Tout accord nécessiterait probablement un signal du gouvernement américain indiquant que la nouvelle entité ne serait pas placée sur la liste noire du commerce, même si elle avait les mêmes capacités que NSO.

Le haut responsable de la Maison Blanche, refusant de parler spécifiquement de NSO et L3, a indiqué que tout accord n’entraînerait pas automatiquement le retrait de NSO de la liste noire.

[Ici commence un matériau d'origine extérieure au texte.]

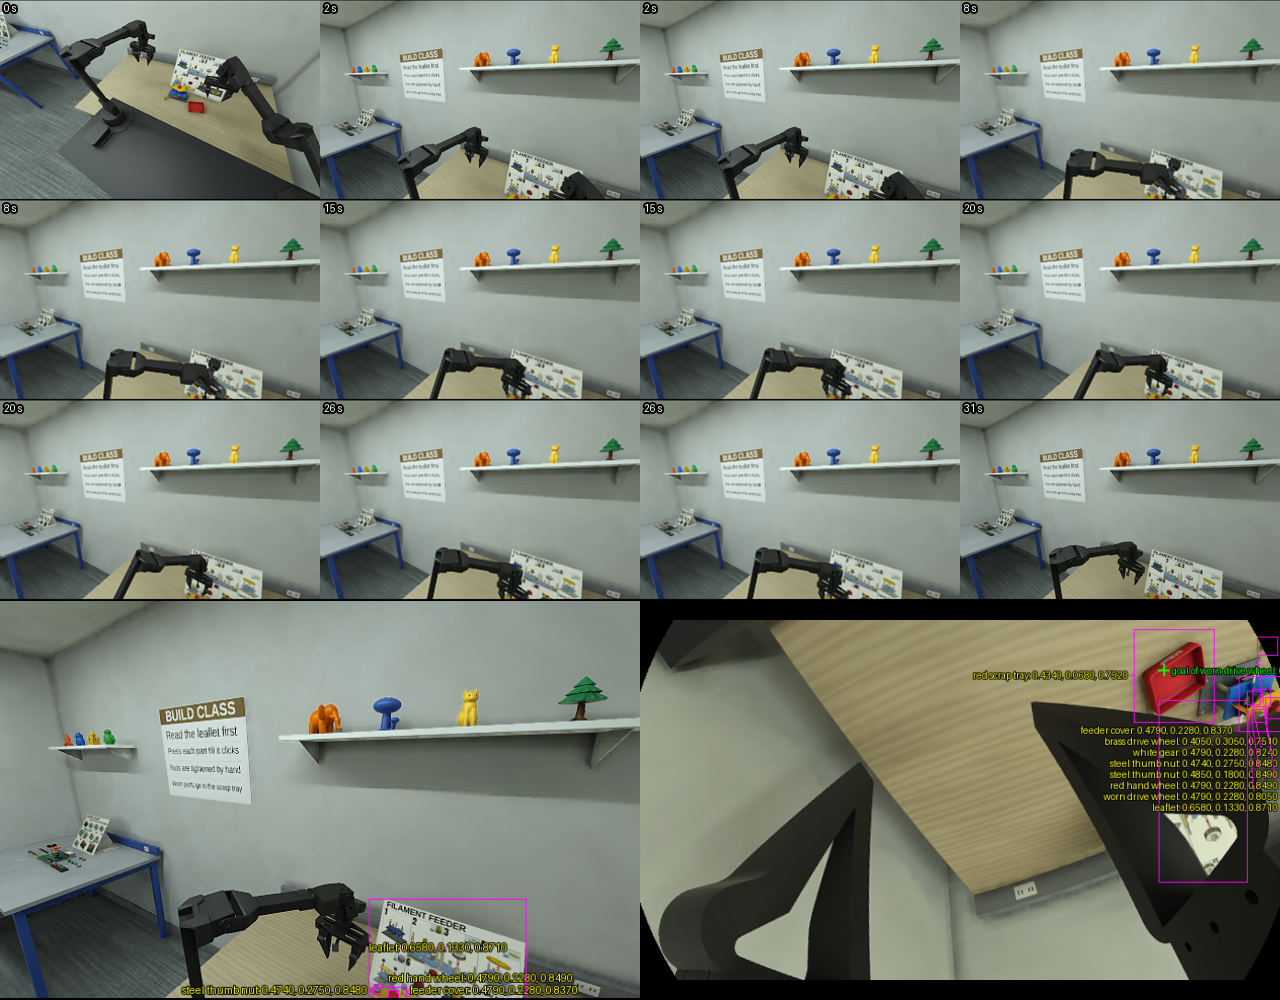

Une telle transaction « inciterait à un examen approfondi pour déterminer si la transaction constitue une menace de contre-espionnage pour le gouvernement américain et ses systèmes et informations, si d’autres actions américaines avec l’entrepreneur de la défense peuvent être à risque, dans quelle mesure une entité ou un gouvernement étranger conserve un certain degré d’accès ou de contrôle et les implications plus larges en matière de droits de l’homme », a déclaré le responsable.

L’administration de Joe Biden est préoccupée par la prolifération d’outils de surveillance commerciaux comme ceux fabriqués par NSO et s’efforce d’interdire leur utilisation par le gouvernement américain, a déclaré le responsable.